"A palavra cão não morde": a frase circulou bastante em Porto Alegre 40 anos atrás, por causa de um filme de Sérgio Amon e Roberto Henkin (não me lembrava dos diretores, mas o gúgal tá aí para isso mesmo). A frase ganhou certa vida autônoma, forte mas menor que outra frase que também estava conectada a um filme de poucos anos antes, Deu pra ti, Anos 70. (A concordância ortodoxa pediria um plural ali, "deu pra vocês, anos 70"; mas qual o valor de uma concordância ortodoxa numa frase heterodoxa consagrada?)
O mesmo gúgal me avisa que a frase sobre o cão é de Aristóteles, o que já eleva a conversa a patamares eruditos (como a concordância ali de cima), e eu talvez devesse sair de cena sem comentá-la, porque sobre o sábio de Estagira (eu lembro desse cognome por causa do Caetano Veloso, não por livro) eu sou quase inocente.

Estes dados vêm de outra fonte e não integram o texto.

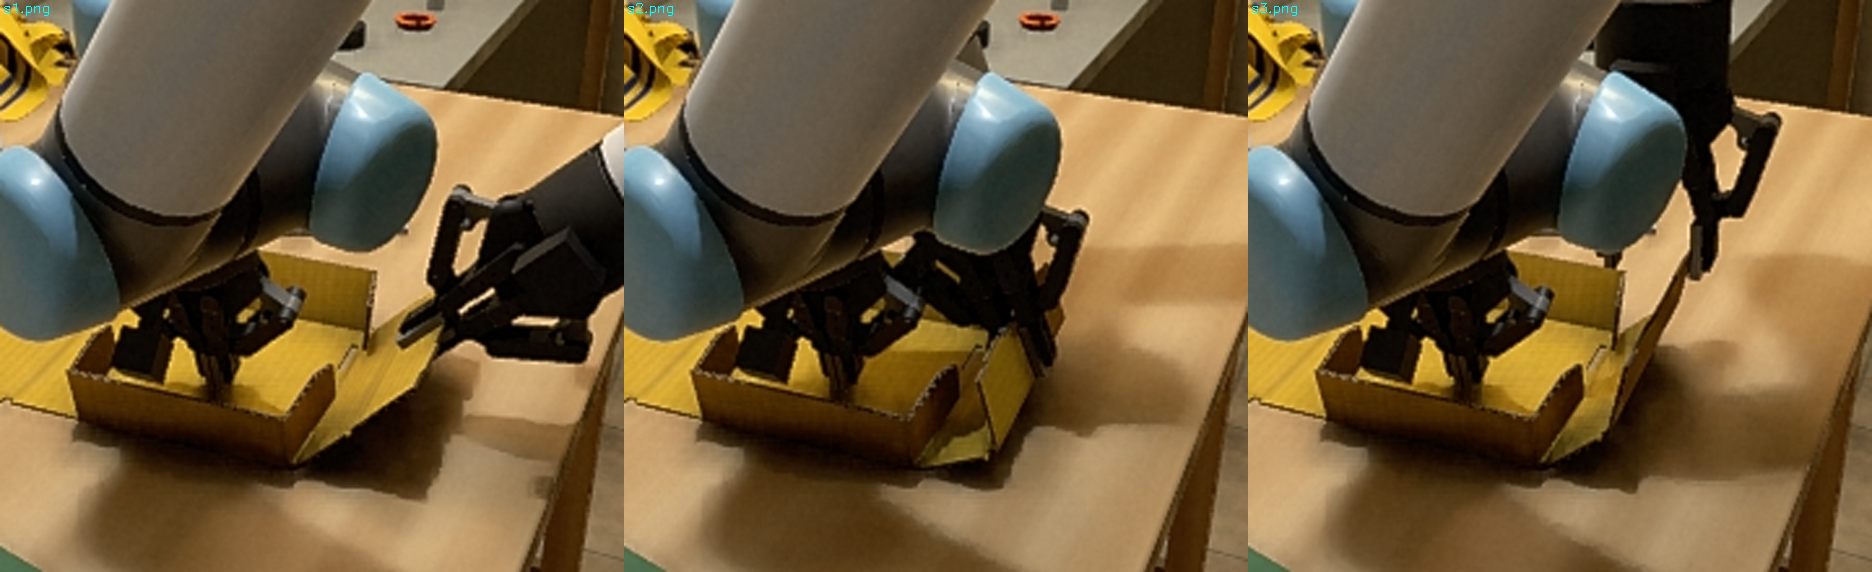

A inofensividade da palavra cão me voltou à memória por causa de duas censuras recentes. Uma foi feita semana passada contra o Boca Migotto, cineasta e escritor: convidado para ser patrono da Feira do Livro de sua cidade natal, Carlos Barbosa, foi atacado pelas redes sociais a partir (ele descobriu) da ação de um político de extrema-direita, insatisfeito com a honraria concedida ao Boca, que sabiamente renunciou ao convite ao ver o tumulto idiota em que estava envolvido.
A outra também é da semana passada, agora em Santa Cruz do Sul. Uma professora foi às mesmas redes para acusar o "governo federal" – ela repetia com visível prazer essas palavras – de promover um livro do Jeferson Tenório, O Avesso da Pele, que ela considerou como que pornográfico. Ela leu uma frase isolada, totalmente sem contexto – e contexto em narrativa é mais que metade da coisa –, e desprezou o fato de que o livro é excelente ao tratar, com grande maestria técnica, do racismo.
A professora está errada em muitos níveis. O governo federal não é o responsável pela indicação do livro (se fosse, teria sido a gestão passada a culpada), e pior de tudo, ela imagina que a escola deve evitar que os adolescentes do Ensino Médio, que passam horas por dia consumindo de tudo e mais um pouco nas redes e aprendendo de tudo na vida, sejam expostos ao livro, por causa de dois palavrões.
Daí que me veio a frase aristotélica, contraditada em duas cidades ricas do nosso Estado, que foram mordidas por palavras.